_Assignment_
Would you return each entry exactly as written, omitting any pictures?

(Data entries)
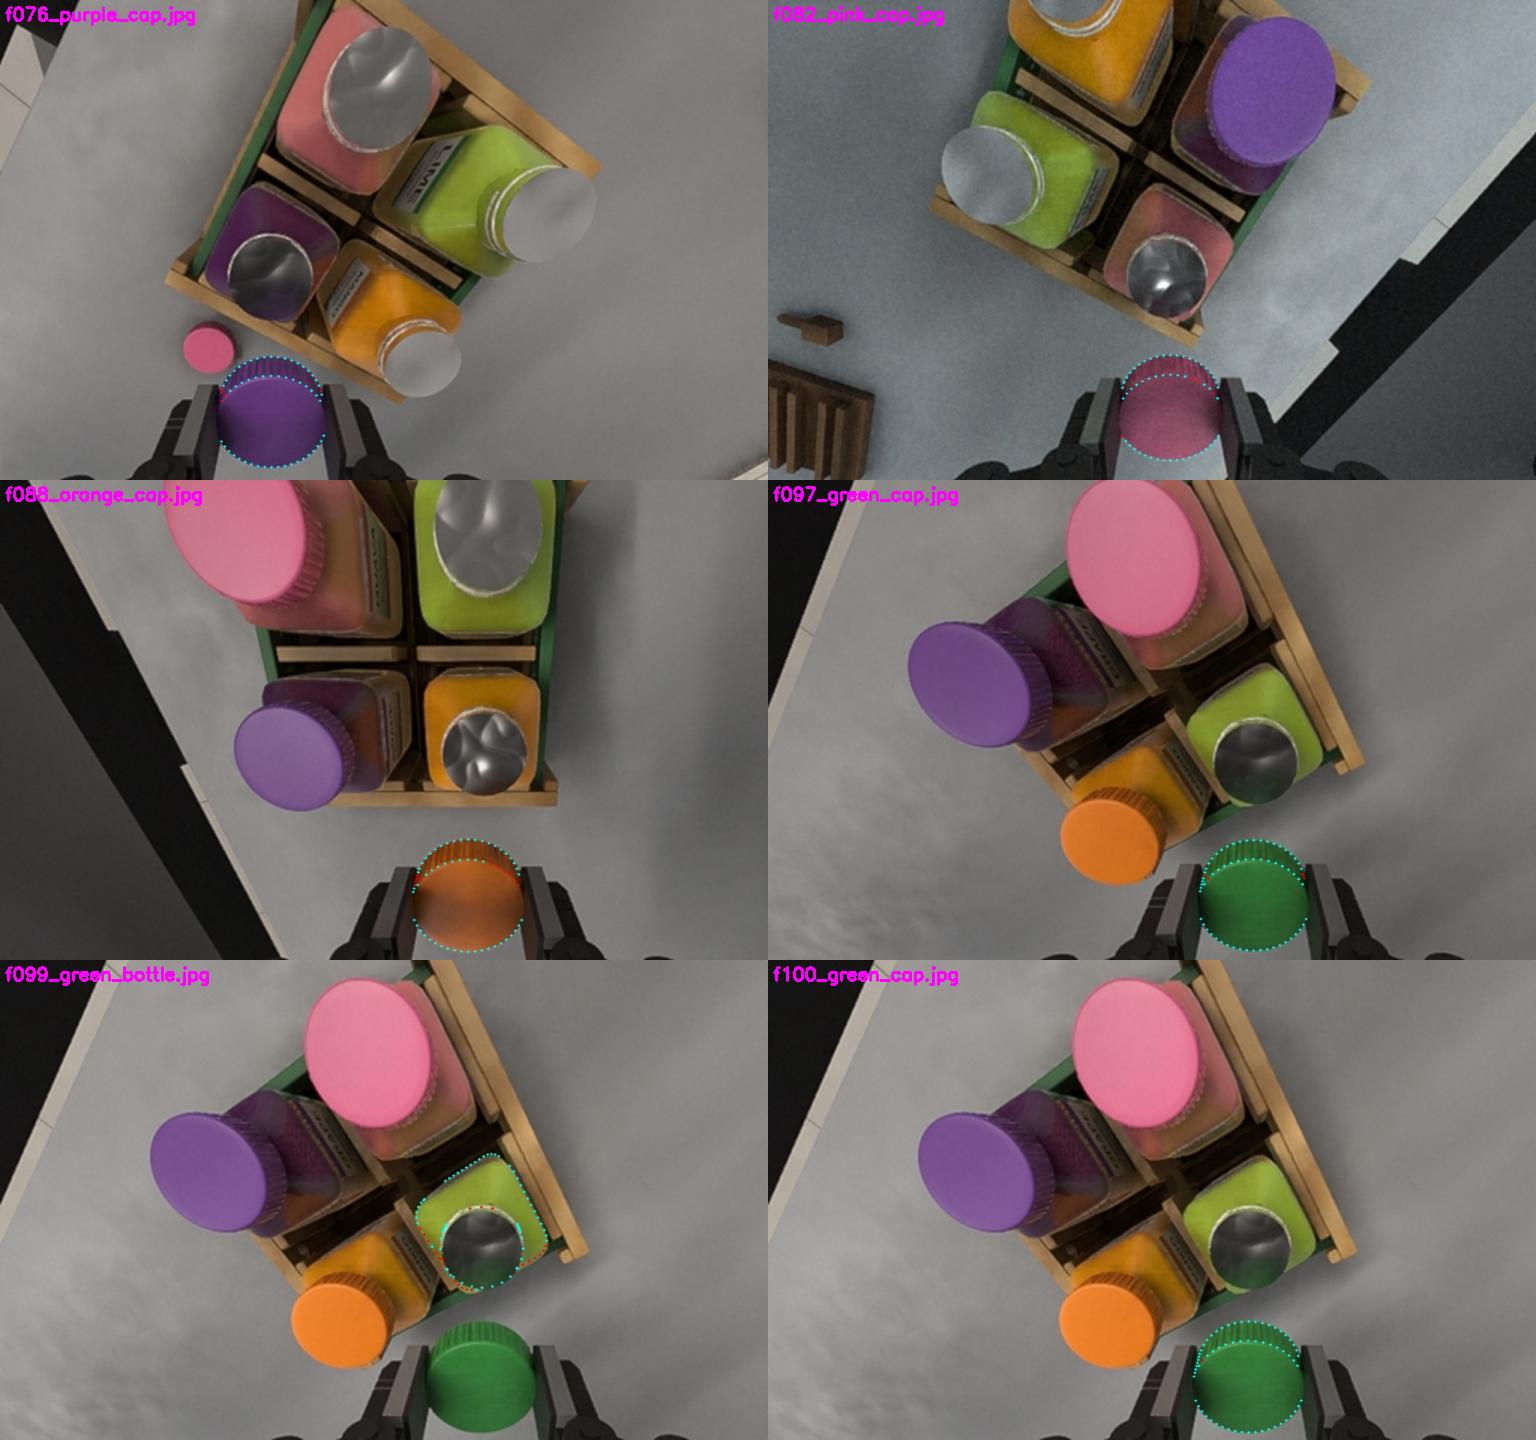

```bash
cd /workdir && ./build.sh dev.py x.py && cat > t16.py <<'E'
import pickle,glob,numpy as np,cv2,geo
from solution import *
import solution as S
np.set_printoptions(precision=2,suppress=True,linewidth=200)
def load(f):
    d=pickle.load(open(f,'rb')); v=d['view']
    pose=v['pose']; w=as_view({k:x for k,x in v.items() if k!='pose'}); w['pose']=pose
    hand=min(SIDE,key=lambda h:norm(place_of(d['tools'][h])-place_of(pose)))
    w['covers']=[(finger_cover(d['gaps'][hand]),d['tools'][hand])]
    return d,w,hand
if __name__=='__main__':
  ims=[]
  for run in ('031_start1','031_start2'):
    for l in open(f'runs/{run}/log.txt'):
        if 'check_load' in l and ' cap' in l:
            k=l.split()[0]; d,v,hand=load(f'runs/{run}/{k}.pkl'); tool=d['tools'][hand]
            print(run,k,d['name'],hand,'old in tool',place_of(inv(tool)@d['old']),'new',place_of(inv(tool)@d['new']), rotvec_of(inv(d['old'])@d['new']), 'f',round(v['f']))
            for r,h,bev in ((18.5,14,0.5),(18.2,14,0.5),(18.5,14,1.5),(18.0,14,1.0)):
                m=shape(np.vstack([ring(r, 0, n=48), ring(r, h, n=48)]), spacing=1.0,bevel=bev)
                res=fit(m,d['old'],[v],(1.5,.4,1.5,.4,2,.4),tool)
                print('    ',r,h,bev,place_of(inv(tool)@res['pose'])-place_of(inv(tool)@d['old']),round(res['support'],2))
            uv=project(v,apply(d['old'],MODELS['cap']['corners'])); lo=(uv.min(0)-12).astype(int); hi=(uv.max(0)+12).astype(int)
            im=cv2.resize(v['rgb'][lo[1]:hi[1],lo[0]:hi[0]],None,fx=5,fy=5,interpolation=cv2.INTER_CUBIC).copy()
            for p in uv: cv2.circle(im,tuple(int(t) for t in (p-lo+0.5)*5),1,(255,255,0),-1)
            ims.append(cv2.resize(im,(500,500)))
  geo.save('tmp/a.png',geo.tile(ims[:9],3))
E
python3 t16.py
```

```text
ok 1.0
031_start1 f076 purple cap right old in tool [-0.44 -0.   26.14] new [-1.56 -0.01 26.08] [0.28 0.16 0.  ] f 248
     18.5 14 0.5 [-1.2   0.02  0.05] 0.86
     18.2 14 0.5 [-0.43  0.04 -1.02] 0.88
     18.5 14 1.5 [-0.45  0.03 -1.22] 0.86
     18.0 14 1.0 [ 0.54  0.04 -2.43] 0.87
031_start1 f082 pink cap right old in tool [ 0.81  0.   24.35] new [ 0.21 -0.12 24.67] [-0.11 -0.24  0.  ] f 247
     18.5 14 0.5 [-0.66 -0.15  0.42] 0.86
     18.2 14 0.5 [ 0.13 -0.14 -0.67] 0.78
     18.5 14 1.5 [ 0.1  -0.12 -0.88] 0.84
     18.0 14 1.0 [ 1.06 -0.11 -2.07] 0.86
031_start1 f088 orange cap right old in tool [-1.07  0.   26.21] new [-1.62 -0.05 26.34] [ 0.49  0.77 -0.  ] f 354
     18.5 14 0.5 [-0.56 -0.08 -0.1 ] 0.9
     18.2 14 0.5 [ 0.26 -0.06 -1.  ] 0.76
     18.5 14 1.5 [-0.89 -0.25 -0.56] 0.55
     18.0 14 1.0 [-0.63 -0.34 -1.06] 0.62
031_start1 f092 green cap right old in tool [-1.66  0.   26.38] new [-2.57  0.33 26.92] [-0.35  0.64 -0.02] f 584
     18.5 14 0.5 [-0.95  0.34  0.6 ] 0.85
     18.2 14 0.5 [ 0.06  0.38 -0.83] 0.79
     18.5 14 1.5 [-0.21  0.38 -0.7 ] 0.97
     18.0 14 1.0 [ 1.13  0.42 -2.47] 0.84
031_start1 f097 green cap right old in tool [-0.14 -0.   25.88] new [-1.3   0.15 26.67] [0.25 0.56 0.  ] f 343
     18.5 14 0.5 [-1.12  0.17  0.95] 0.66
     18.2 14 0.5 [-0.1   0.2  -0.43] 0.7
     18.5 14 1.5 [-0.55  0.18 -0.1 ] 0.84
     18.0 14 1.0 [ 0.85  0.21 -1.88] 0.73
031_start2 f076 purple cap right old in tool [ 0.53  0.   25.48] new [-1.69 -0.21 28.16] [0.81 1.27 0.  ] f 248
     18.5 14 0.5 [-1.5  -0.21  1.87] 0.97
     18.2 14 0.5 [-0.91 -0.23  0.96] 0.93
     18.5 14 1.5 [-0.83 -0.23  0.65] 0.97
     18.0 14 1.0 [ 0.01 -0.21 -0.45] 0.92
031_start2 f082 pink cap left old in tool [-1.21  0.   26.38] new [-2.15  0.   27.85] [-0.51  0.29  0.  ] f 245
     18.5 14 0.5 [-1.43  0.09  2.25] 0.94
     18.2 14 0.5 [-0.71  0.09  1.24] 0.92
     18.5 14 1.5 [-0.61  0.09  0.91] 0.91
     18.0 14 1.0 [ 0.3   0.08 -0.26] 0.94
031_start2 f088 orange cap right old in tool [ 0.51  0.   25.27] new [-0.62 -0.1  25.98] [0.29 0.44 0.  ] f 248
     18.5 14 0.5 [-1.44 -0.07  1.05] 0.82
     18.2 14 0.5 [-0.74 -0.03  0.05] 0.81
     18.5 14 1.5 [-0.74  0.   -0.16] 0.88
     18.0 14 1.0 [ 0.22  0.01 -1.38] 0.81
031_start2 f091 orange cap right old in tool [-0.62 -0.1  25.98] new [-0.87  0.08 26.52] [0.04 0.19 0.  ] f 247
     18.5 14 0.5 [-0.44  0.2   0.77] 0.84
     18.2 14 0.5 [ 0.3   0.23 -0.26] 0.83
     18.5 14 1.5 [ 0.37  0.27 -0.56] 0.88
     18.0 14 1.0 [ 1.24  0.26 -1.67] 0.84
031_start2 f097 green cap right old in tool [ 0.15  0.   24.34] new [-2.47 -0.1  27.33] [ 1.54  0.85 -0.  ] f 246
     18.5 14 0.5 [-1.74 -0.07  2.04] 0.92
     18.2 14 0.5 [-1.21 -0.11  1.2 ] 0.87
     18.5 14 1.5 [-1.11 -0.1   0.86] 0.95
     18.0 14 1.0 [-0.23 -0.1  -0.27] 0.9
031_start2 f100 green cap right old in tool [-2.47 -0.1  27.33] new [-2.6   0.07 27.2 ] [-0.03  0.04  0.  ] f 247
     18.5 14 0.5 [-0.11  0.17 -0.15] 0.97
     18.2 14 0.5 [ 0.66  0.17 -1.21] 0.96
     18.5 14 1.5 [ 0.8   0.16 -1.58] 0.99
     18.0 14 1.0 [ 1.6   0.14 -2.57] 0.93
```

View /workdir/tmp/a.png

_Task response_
```bash
cd /workdir && ./build.sh dev.py x.py && cat > t16.py <<'E'
import pickle,glob,numpy as np,cv2,geo
from solution import *
import solution as S
np.set_printoptions(precision=2,suppress=True,linewidth=200)
def load(f):
    d=pickle.load(open(f,'rb')); v=d['view']
    pose=v['pose']; w=as_view({k:x for k,x in v.items() if k!='pose'}); w['pose']=pose
    hand=min(SIDE,key=lambda h:norm(place_of(d['tools'][h])-place_of(pose)))
    w['covers']=[(finger_cover(d['gaps'][hand]),d['tools'][hand])]
    return d,w,hand
if __name__=='__main__':
  ims=[]
  for run in ('031_start1','031_start2'):
    for l in open(f'runs/{run}/log.txt'):
        if 'check_load' in l and ' cap' in l:
            k=l.split()[0]; d,v,hand=load(f'runs/{run}/{k}.pkl'); tool=d['tools'][hand]
            print(run,k,d['name'],hand,'old in tool',place_of(inv(tool)@d['old']),'new',place_of(inv(tool)@d['new']), rotvec_of(inv(d['old'])@d['new']), 'f',round(v['f']))
            for r,h,bev in ((18.5,14,0.5),(18.2,14,0.5),(18.5,14,1.5),(18.0,14,1.0)):
                m=shape(np.vstack([ring(r, 0, n=48), ring(r, h, n=48)]), spacing=1.0,bevel=bev)
                res=fit(m,d['old'],[v],(1.5,.4,1.5,.4,2,.4),tool)
                print('    ',r,h,bev,place_of(inv(tool)@res['pose'])-place_of(inv(tool)@d['old']),round(res['support'],2))
            uv=project(v,apply(d['old'],MODELS['cap']['corners'])); lo=(uv.min(0)-12).astype(int); hi=(uv.max(0)+12).astype(int)
            im=cv2.resize(v['rgb'][lo[1]:hi[1],lo[0]:hi[0]],None,fx=5,fy=5,interpolation=cv2.INTER_CUBIC).copy()
            for p in uv: cv2.circle(im,tuple(int(t) for t in (p-lo+0.5)*5),1,(255,255,0),-1)
            ims.append(cv2.resize(im,(500,500)))
  geo.save('tmp/a.png',geo.tile(ims[:9],3))
E
python3 t16.py
```

```text
ok 1.0
031_start1 f076 purple cap right old in tool [-0.44 -0.   26.14] new [-1.56 -0.01 26.08] [0.28 0.16 0.  ] f 248
     18.5 14 0.5 [-1.2   0.02  0.05] 0.86
     18.2 14 0.5 [-0.43  0.04 -1.02] 0.88
     18.5 14 1.5 [-0.45  0.03 -1.22] 0.86
     18.0 14 1.0 [ 0.54  0.04 -2.43] 0.87
031_start1 f082 pink cap right old in tool [ 0.81  0.   24.35] new [ 0.21 -0.12 24.67] [-0.11 -0.24  0.  ] f 247
     18.5 14 0.5 [-0.66 -0.15  0.42] 0.86
     18.2 14 0.5 [ 0.13 -0.14 -0.67] 0.78
     18.5 14 1.5 [ 0.1  -0.12 -0.88] 0.84
     18.0 14 1.0 [ 1.06 -0.11 -2.07] 0.86
031_start1 f088 orange cap right old in tool [-1.07  0.   26.21] new [-1.62 -0.05 26.34] [ 0.49  0.77 -0.  ] f 354
     18.5 14 0.5 [-0.56 -0.08 -0.1 ] 0.9
     18.2 14 0.5 [ 0.26 -0.06 -1.  ] 0.76
     18.5 14 1.5 [-0.89 -0.25 -0.56] 0.55
     18.0 14 1.0 [-0.63 -0.34 -1.06] 0.62
031_start1 f092 green cap right old in tool [-1.66  0.   26.38] new [-2.57  0.33 26.92] [-0.35  0.64 -0.02] f 584
     18.5 14 0.5 [-0.95  0.34  0.6 ] 0.85
     18.2 14 0.5 [ 0.06  0.38 -0.83] 0.79
     18.5 14 1.5 [-0.21  0.38 -0.7 ] 0.97
     18.0 14 1.0 [ 1.13  0.42 -2.47] 0.84
031_start1 f097 green cap right old in tool [-0.14 -0.   25.88] new [-1.3   0.15 26.67] [0.25 0.56 0.  ] f 343
     18.5 14 0.5 [-1.12  0.17  0.95] 0.66
     18.2 14 0.5 [-0.1   0.2  -0.43] 0.7
     18.5 14 1.5 [-0.55  0.18 -0.1 ] 0.84
     18.0 14 1.0 [ 0.85  0.21 -1.88] 0.73
031_start2 f076 purple cap right old in tool [ 0.53  0.   25.48] new [-1.69 -0.21 28.16] [0.81 1.27 0.  ] f 248
     18.5 14 0.5 [-1.5  -0.21  1.87] 0.97
     18.2 14 0.5 [-0.91 -0.23  0.96] 0.93
     18.5 14 1.5 [-0.83 -0.23  0.65] 0.97
     18.0 14 1.0 [ 0.01 -0.21 -0.45] 0.92
031_start2 f082 pink cap left old in tool [-1.21  0.   26.38] new [-2.15  0.   27.85] [-0.51  0.29  0.  ] f 245
     18.5 14 0.5 [-1.43  0.09  2.25] 0.94
     18.2 14 0.5 [-0.71  0.09  1.24] 0.92
     18.5 14 1.5 [-0.61  0.09  0.91] 0.91
     18.0 14 1.0 [ 0.3   0.08 -0.26] 0.94
031_start2 f088 orange cap right old in tool [ 0.51  0.   25.27] new [-0.62 -0.1  25.98] [0.29 0.44 0.  ] f 248
     18.5 14 0.5 [-1.44 -0.07  1.05] 0.82
     18.2 14 0.5 [-0.74 -0.03  0.05] 0.81
     18.5 14 1.5 [-0.74  0.   -0.16] 0.88
     18.0 14 1.0 [ 0.22  0.01 -1.38] 0.81
031_start2 f091 orange cap right old in tool [-0.62 -0.1  25.98] new [-0.87  0.08 26.52] [0.04 0.19 0.  ] f 247
     18.5 14 0.5 [-0.44  0.2   0.77] 0.84
     18.2 14 0.5 [ 0.3   0.23 -0.26] 0.83
     18.5 14 1.5 [ 0.37  0.27 -0.56] 0.88
     18.0 14 1.0 [ 1.24  0.26 -1.67] 0.84
031_start2 f097 green cap right old in tool [ 0.15  0.   24.34] new [-2.47 -0.1  27.33] [ 1.54  0.85 -0.  ] f 246
     18.5 14 0.5 [-1.74 -0.07  2.04] 0.92
     18.2 14 0.5 [-1.21 -0.11  1.2 ] 0.87
     18.5 14 1.5 [-1.11 -0.1   0.86] 0.95
     18.0 14 1.0 [-0.23 -0.1  -0.27] 0.9
031_start2 f100 green cap right old in tool [-2.47 -0.1  27.33] new [-2.6   0.07 27.2 ] [-0.03  0.04  0.  ] f 247
     18.5 14 0.5 [-0.11  0.17 -0.15] 0.97
     18.2 14 0.5 [ 0.66  0.17 -1.21] 0.96
     18.5 14 1.5 [ 0.8   0.16 -1.58] 0.99
     18.0 14 1.0 [ 1.6   0.14 -2.57] 0.93
```

View /workdir/tmp/a.png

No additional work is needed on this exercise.